La balanza se inclinó un poco más en favor del cuerpo de Nueva Gales del Sur cuando a mediados de agosto de 1791 arribó el Mary Ann, el primer barco que llegaba desde que lo hiciera el Supply en abril, y el primer velero de transporte desde hacía un año. Transportaba once soldados más, tres esposas y nueve hijos pertenecientes al cuerpo de Nueva Gales del Sur, y ciento treinta y tres delincuentes, ciento treinta y un hombres, una mujer y un niño. Cuando descargó su carga humana, la población de la isla de Norfolk era de ochocientas setenta y cinco personas. El Mary Ann habría tenido que llevar a bordo provisiones suficientes para alimentar durante nueve meses al nuevo contingente que había descargado, pero, como de costumbre, quienquiera que hubiera calculado cuánto iban a comer los recién llegados, se equivocó de medio a medio. Las provisiones eran más bien para cinco meses.
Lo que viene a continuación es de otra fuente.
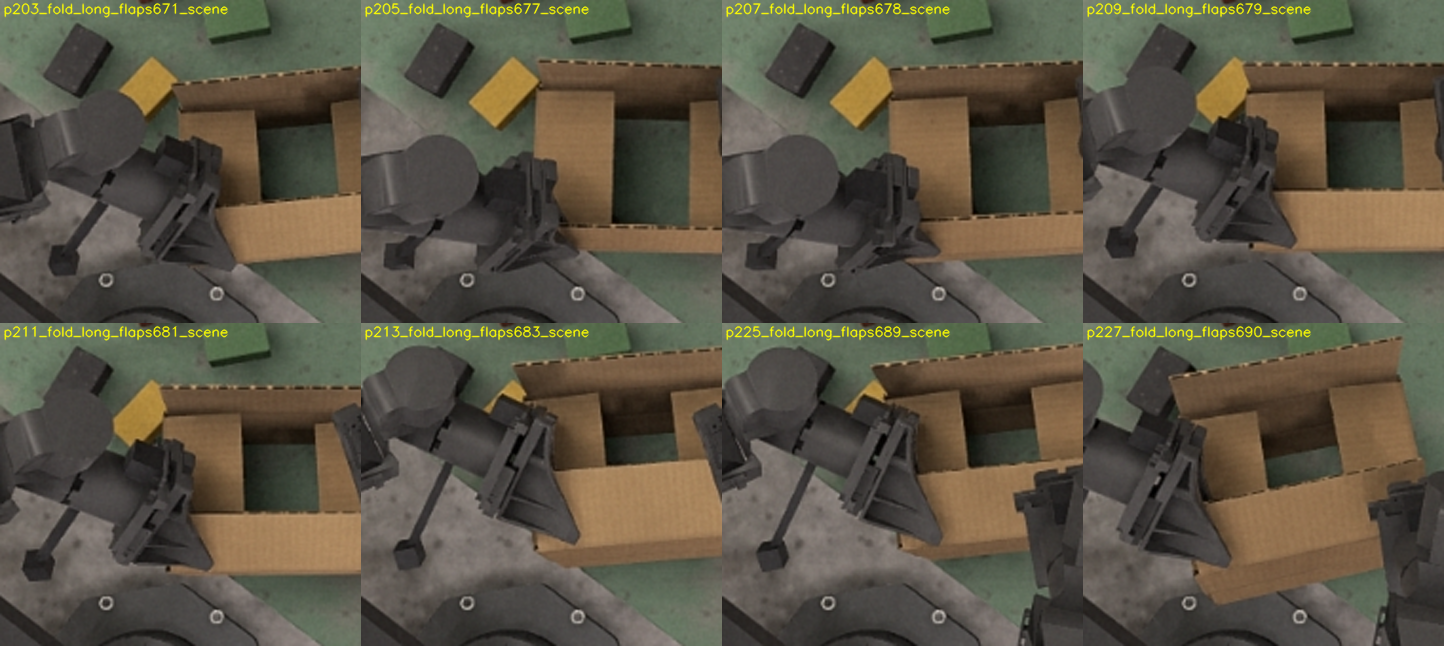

La nueva remesa estaba integrada por treinta y dos casos perdidos que llevaban mucho tiempo causando problemas al gobernador Phillip y noventa y nueve desgraciados enfermos y medio muertos de hambre procedentes de otro barco que había arribado a Port Jackson, el Matilda. El Matilda y el Mary Ann eran los primeros dos de un contingente de diez veleros que habían zarpado de Inglaterra hacia finales de marzo, lo cual significaba que los barcos estaban efectuando la travesía con más rapidez, con menos escalas y de menor duración. El Matilda había efectuado la travesía en cuatro meses y cinco días sin hacer escala en ningún sitio, y el Mary Ann la había efectuado casi con la misma rapidez. La brevedad de la travesía salvó a los convictos que transportaban los barcos, pues los mismos contratistas negreros habían sido los proveedores de los transportes de 1791: los señores Camden, Calvert & King. Sólo el barco almacén Gorgon de la Armada Real se retrasaría a causa de su prolongada escala en la Ciudad del Cabo, donde compraría la mayor cantidad de animales posible. Puesto que el Gorgon transportaba casi toda la correspondencia y los paquetes, los iniciales habitantes de la isla de Norfolk lanzaron un suspiro y se dispusieron a esperar varios meses más. ¡Oh, qué frustración no saber nunca lo que ocurría en el resto del mundo! A ello se añadía el hecho de que el capitán del Mary Ann Mark Monroe estaba tan poco informado acerca de los acontecimientos mundiales que no podía aportar la menor noticia.